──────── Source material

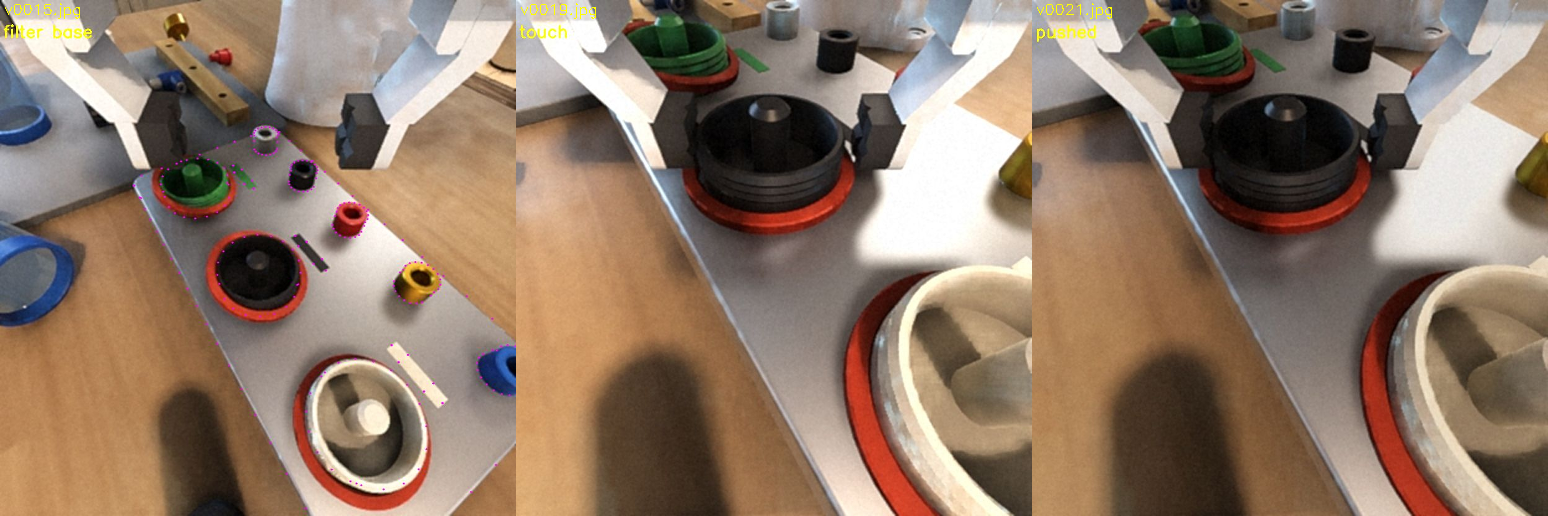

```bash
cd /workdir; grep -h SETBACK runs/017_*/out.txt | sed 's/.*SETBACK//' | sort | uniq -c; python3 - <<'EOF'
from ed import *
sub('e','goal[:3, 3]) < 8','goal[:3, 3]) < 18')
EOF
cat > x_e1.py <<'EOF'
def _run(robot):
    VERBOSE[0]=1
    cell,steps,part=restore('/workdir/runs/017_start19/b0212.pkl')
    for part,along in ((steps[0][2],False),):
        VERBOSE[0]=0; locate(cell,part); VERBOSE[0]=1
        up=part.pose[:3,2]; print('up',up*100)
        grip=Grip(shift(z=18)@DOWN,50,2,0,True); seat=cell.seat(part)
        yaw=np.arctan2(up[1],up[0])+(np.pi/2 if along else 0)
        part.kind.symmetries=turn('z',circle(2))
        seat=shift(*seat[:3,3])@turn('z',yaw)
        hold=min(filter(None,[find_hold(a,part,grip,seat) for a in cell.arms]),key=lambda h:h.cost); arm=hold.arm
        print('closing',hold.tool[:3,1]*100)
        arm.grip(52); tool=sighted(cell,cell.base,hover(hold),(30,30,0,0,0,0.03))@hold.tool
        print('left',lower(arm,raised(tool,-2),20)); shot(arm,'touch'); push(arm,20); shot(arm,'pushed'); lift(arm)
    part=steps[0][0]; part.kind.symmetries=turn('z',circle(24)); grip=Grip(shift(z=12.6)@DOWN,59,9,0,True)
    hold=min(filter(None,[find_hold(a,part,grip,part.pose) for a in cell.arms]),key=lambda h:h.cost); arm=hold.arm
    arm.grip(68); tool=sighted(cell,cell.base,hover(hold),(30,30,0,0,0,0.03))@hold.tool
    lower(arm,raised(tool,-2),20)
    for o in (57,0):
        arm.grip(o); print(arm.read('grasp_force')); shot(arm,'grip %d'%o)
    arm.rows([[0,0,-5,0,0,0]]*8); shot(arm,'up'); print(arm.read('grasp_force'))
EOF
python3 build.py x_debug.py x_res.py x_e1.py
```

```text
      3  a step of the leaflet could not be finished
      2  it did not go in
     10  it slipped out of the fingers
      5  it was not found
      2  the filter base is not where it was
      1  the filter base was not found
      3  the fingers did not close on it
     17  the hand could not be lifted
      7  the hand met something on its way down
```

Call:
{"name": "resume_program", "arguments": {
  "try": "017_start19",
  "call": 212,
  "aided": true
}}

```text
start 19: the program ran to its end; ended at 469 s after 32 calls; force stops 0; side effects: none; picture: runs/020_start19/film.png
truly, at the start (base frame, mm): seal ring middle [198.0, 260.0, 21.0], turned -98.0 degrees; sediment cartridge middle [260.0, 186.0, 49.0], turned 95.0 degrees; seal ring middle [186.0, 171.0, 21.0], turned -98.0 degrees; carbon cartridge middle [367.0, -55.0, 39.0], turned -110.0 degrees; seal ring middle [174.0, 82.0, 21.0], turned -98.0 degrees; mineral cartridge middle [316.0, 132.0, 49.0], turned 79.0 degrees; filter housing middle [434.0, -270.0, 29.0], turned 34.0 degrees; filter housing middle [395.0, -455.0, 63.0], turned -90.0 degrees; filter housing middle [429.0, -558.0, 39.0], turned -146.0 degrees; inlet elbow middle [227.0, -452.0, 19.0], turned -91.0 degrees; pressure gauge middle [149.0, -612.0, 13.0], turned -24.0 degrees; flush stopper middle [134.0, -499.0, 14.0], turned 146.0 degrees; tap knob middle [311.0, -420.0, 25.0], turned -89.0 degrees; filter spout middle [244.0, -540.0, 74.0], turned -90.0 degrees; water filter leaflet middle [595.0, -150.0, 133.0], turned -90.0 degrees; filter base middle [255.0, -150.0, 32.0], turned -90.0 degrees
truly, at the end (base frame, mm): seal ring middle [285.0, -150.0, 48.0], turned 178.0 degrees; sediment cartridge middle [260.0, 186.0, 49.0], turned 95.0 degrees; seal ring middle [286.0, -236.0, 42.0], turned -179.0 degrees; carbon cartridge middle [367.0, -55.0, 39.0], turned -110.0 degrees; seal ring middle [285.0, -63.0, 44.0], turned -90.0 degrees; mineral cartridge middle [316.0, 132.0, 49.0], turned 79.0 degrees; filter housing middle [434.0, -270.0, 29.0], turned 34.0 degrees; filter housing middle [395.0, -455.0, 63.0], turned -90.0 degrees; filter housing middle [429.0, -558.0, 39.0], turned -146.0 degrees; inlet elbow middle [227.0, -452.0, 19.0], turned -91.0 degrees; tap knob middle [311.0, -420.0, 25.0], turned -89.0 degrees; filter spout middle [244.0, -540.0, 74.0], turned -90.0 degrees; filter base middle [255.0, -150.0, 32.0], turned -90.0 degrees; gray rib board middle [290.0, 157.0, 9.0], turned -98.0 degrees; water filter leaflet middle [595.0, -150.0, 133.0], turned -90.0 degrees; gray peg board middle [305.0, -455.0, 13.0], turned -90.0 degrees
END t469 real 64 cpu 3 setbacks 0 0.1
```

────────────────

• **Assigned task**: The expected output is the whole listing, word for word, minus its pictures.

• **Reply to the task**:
```bash
cd /workdir; grep -h SETBACK runs/017_*/out.txt | sed 's/.*SETBACK//' | sort | uniq -c; python3 - <<'EOF'
from ed import *
sub('e','goal[:3, 3]) < 8','goal[:3, 3]) < 18')
EOF
cat > x_e1.py <<'EOF'
def _run(robot):
    VERBOSE[0]=1
    cell,steps,part=restore('/workdir/runs/017_start19/b0212.pkl')
    for part,along in ((steps[0][2],False),):
        VERBOSE[0]=0; locate(cell,part); VERBOSE[0]=1
        up=part.pose[:3,2]; print('up',up*100)
        grip=Grip(shift(z=18)@DOWN,50,2,0,True); seat=cell.seat(part)
        yaw=np.arctan2(up[1],up[0])+(np.pi/2 if along else 0)
        part.kind.symmetries=turn('z',circle(2))
        seat=shift(*seat[:3,3])@turn('z',yaw)
        hold=min(filter(None,[find_hold(a,part,grip,seat) for a in cell.arms]),key=lambda h:h.cost); arm=hold.arm
        print('closing',hold.tool[:3,1]*100)
        arm.grip(52); tool=sighted(cell,cell.base,hover(hold),(30,30,0,0,0,0.03))@hold.tool
        print('left',lower(arm,raised(tool,-2),20)); shot(arm,'touch'); push(arm,20); shot(arm,'pushed'); lift(arm)
    part=steps[0][0]; part.kind.symmetries=turn('z',circle(24)); grip=Grip(shift(z=12.6)@DOWN,59,9,0,True)
    hold=min(filter(None,[find_hold(a,part,grip,part.pose) for a in cell.arms]),key=lambda h:h.cost); arm=hold.arm
    arm.grip(68); tool=sighted(cell,cell.base,hover(hold),(30,30,0,0,0,0.03))@hold.tool
    lower(arm,raised(tool,-2),20)
    for o in (57,0):
        arm.grip(o); print(arm.read('grasp_force')); shot(arm,'grip %d'%o)
    arm.rows([[0,0,-5,0,0,0]]*8); shot(arm,'up'); print(arm.read('grasp_force'))
EOF
python3 build.py x_debug.py x_res.py x_e1.py
```

```text
      3  a step of the leaflet could not be finished
      2  it did not go in
     10  it slipped out of the fingers
      5  it was not found
      2  the filter base is not where it was
      1  the filter base was not found
      3  the fingers did not close on it
     17  the hand could not be lifted
      7  the hand met something on its way down
```

Call:
{"name": "resume_program", "arguments": {
  "try": "017_start19",
  "call": 212,
  "aided": true
}}

```text
start 19: the program ran to its end; ended at 469 s after 32 calls; force stops 0; side effects: none; picture: runs/020_start19/film.png
truly, at the start (base frame, mm): seal ring middle [198.0, 260.0, 21.0], turned -98.0 degrees; sediment cartridge middle [260.0, 186.0, 49.0], turned 95.0 degrees; seal ring middle [186.0, 171.0, 21.0], turned -98.0 degrees; carbon cartridge middle [367.0, -55.0, 39.0], turned -110.0 degrees; seal ring middle [174.0, 82.0, 21.0], turned -98.0 degrees; mineral cartridge middle [316.0, 132.0, 49.0], turned 79.0 degrees; filter housing middle [434.0, -270.0, 29.0], turned 34.0 degrees; filter housing middle [395.0, -455.0, 63.0], turned -90.0 degrees; filter housing middle [429.0, -558.0, 39.0], turned -146.0 degrees; inlet elbow middle [227.0, -452.0, 19.0], turned -91.0 degrees; pressure gauge middle [149.0, -612.0, 13.0], turned -24.0 degrees; flush stopper middle [134.0, -499.0, 14.0], turned 146.0 degrees; tap knob middle [311.0, -420.0, 25.0], turned -89.0 degrees; filter spout middle [244.0, -540.0, 74.0], turned -90.0 degrees; water filter leaflet middle [595.0, -150.0, 133.0], turned -90.0 degrees; filter base middle [255.0, -150.0, 32.0], turned -90.0 degrees
truly, at the end (base frame, mm): seal ring middle [285.0, -150.0, 48.0], turned 178.0 degrees; sediment cartridge middle [260.0, 186.0, 49.0], turned 95.0 degrees; seal ring middle [286.0, -236.0, 42.0], turned -179.0 degrees; carbon cartridge middle [367.0, -55.0, 39.0], turned -110.0 degrees; seal ring middle [285.0, -63.0, 44.0], turned -90.0 degrees; mineral cartridge middle [316.0, 132.0, 49.0], turned 79.0 degrees; filter housing middle [434.0, -270.0, 29.0], turned 34.0 degrees; filter housing middle [395.0, -455.0, 63.0], turned -90.0 degrees; filter housing middle [429.0, -558.0, 39.0], turned -146.0 degrees; inlet elbow middle [227.0, -452.0, 19.0], turned -91.0 degrees; tap knob middle [311.0, -420.0, 25.0], turned -89.0 degrees; filter spout middle [244.0, -540.0, 74.0], turned -90.0 degrees; filter base middle [255.0, -150.0, 32.0], turned -90.0 degrees; gray rib board middle [290.0, 157.0, 9.0], turned -98.0 degrees; water filter leaflet middle [595.0, -150.0, 133.0], turned -90.0 degrees; gray peg board middle [305.0, -455.0, 13.0], turned -90.0 degrees
END t469 real 64 cpu 3 setbacks 0 0.1
```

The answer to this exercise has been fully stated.